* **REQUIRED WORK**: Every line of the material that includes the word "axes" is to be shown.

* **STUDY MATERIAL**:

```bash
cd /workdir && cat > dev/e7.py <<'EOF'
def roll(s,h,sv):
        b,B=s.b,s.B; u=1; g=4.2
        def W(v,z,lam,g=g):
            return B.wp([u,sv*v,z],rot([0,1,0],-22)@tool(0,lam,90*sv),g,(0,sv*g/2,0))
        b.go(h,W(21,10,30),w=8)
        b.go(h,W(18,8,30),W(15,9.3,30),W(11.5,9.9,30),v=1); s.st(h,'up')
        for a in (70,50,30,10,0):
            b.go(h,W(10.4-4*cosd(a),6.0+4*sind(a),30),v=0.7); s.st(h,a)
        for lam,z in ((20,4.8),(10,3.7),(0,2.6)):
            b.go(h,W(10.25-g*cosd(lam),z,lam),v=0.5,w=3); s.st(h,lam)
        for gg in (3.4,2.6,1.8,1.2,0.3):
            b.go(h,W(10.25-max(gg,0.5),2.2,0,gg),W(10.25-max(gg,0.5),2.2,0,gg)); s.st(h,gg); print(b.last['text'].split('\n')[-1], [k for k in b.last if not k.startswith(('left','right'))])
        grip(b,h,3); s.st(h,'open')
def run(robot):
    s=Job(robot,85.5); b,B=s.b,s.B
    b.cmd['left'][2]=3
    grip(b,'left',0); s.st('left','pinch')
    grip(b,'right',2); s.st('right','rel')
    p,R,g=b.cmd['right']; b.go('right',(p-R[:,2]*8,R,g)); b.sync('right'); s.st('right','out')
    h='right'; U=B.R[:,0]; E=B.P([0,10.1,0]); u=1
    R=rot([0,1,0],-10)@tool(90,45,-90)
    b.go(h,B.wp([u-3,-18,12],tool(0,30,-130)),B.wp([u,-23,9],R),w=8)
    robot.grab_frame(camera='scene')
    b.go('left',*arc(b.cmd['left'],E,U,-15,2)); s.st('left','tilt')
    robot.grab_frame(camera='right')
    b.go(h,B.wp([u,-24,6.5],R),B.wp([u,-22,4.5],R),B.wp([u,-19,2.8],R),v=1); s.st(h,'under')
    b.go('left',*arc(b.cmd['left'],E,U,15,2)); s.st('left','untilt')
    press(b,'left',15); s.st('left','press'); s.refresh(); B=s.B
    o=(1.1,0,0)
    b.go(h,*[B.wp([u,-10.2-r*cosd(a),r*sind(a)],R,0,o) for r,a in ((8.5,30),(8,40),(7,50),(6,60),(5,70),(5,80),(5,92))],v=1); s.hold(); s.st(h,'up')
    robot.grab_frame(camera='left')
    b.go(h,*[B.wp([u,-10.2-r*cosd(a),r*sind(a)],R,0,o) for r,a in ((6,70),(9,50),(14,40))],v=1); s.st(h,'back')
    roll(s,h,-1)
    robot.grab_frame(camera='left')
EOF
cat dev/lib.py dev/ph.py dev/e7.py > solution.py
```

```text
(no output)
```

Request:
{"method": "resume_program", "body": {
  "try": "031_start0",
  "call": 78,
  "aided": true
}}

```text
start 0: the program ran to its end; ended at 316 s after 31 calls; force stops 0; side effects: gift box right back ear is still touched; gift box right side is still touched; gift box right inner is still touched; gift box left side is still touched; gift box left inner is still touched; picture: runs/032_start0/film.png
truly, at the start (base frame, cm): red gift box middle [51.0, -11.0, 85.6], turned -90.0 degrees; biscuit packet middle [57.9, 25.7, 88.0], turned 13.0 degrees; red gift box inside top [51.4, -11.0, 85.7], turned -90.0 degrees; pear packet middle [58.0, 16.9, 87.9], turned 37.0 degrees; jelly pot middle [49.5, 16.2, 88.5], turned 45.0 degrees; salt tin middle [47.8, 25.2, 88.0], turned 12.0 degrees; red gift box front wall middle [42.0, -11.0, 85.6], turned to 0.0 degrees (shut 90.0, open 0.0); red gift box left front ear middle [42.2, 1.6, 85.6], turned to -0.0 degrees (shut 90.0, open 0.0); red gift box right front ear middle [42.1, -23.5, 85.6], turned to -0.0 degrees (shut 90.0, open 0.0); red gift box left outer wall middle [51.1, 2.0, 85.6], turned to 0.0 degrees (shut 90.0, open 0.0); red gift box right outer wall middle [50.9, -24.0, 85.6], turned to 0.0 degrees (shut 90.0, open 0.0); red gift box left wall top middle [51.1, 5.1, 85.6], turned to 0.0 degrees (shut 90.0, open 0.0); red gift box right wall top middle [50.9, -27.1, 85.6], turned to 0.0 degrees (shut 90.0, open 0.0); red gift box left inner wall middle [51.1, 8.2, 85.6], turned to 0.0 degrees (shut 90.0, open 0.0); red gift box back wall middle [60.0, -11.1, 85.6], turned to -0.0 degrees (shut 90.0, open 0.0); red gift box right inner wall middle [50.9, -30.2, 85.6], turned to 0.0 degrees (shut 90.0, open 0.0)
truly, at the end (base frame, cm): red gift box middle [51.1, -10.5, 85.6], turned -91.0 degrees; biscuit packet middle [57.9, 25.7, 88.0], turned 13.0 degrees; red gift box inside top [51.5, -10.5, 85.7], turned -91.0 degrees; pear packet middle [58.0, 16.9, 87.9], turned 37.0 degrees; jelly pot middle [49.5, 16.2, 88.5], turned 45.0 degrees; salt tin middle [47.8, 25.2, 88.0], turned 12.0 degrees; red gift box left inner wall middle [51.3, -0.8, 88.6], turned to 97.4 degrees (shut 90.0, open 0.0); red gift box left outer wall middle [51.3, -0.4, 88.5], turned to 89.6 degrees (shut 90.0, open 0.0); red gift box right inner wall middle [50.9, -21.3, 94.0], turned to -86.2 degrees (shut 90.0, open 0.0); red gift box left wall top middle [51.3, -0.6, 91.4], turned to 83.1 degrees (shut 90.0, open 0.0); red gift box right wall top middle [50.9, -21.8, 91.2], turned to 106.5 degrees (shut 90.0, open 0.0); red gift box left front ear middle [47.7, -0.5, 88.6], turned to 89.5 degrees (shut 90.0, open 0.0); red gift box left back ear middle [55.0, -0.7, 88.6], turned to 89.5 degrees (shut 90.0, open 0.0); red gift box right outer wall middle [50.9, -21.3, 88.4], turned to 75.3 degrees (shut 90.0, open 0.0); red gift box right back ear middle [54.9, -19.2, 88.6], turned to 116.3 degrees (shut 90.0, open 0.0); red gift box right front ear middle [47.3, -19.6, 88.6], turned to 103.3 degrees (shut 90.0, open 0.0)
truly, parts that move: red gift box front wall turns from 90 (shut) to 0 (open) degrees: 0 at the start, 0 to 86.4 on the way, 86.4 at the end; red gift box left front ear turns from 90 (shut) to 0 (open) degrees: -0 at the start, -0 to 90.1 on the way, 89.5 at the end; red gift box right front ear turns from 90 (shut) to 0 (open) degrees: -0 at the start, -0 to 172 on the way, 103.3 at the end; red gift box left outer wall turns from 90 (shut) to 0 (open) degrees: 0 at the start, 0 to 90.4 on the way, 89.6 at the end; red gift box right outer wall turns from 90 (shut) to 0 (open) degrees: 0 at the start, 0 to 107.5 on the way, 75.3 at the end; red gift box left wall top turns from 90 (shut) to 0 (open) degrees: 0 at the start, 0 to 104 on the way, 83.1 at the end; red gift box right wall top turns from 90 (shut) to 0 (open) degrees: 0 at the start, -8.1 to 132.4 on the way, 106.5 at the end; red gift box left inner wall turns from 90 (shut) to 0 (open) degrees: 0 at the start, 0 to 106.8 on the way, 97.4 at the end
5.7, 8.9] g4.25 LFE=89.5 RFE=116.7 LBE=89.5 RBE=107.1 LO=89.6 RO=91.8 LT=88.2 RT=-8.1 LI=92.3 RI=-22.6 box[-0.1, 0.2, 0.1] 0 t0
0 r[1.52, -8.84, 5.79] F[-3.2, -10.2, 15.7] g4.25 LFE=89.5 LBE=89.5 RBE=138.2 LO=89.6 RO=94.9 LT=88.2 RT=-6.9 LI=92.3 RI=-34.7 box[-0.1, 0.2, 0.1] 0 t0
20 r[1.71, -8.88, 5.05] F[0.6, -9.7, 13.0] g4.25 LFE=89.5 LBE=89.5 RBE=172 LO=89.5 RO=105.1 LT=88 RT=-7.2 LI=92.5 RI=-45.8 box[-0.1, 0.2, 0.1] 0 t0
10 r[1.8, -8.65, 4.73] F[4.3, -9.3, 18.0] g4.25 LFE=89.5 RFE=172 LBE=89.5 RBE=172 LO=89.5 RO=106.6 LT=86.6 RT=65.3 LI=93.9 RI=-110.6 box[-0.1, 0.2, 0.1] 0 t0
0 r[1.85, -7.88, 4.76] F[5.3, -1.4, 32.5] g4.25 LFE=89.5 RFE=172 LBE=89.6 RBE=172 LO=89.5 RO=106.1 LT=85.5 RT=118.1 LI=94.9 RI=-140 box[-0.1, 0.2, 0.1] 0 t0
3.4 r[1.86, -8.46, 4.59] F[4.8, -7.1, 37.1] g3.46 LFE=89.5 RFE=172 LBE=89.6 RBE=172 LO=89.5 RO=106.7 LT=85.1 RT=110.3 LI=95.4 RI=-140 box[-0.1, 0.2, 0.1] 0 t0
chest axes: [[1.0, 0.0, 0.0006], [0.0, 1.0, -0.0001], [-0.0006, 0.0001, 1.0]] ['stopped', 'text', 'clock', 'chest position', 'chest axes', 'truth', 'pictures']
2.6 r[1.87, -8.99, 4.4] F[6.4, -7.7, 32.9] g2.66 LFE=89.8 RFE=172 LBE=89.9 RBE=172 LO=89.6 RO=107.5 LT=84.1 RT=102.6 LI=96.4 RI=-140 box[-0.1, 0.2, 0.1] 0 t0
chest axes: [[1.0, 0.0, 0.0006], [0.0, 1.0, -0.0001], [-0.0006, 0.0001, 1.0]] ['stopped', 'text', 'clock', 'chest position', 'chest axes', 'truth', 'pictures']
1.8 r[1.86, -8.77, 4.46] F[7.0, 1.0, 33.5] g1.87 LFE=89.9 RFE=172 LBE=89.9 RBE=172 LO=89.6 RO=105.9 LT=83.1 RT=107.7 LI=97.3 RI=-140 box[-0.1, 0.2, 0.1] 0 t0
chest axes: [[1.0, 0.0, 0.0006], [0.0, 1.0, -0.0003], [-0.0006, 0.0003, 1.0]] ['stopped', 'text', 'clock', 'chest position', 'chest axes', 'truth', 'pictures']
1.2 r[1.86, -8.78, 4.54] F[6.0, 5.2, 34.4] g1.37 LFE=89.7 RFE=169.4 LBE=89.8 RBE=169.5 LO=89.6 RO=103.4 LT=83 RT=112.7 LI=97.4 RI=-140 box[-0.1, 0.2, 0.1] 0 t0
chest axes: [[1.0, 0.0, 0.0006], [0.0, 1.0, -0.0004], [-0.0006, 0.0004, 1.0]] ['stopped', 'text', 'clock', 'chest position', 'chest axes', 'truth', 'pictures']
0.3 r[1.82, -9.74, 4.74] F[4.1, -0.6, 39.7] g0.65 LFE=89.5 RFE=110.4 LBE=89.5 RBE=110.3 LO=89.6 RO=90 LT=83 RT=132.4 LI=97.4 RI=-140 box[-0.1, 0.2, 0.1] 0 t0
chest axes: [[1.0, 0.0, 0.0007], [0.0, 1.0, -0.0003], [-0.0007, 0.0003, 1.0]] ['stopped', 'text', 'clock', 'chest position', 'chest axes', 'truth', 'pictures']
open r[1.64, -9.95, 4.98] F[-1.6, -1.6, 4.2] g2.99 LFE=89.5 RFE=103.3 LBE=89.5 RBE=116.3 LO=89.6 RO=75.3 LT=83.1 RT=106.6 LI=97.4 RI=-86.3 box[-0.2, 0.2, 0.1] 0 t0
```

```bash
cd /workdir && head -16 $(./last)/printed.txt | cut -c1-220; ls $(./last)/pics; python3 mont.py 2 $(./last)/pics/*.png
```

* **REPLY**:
chest axes: [[1.0, 0.0, 0.0006], [0.0, 1.0, -0.0001], [-0.0006, 0.0001, 1.0]] ['stopped', 'text', 'clock', 'chest position', 'chest axes', 'truth', 'pictures']
chest axes: [[1.0, 0.0, 0.0006], [0.0, 1.0, -0.0001], [-0.0006, 0.0001, 1.0]] ['stopped', 'text', 'clock', 'chest position', 'chest axes', 'truth', 'pictures']
chest axes: [[1.0, 0.0, 0.0006], [0.0, 1.0, -0.0003], [-0.0006, 0.0003, 1.0]] ['stopped', 'text', 'clock', 'chest position', 'chest axes', 'truth', 'pictures']
chest axes: [[1.0, 0.0, 0.0006], [0.0, 1.0, -0.0004], [-0.0006, 0.0004, 1.0]] ['stopped', 'text', 'clock', 'chest position', 'chest axes', 'truth', 'pictures']
chest axes: [[1.0, 0.0, 0.0007], [0.0, 1.0, -0.0003], [-0.0007, 0.0003, 1.0]] ['stopped', 'text', 'clock', 'chest position', 'chest axes', 'truth', 'pictures']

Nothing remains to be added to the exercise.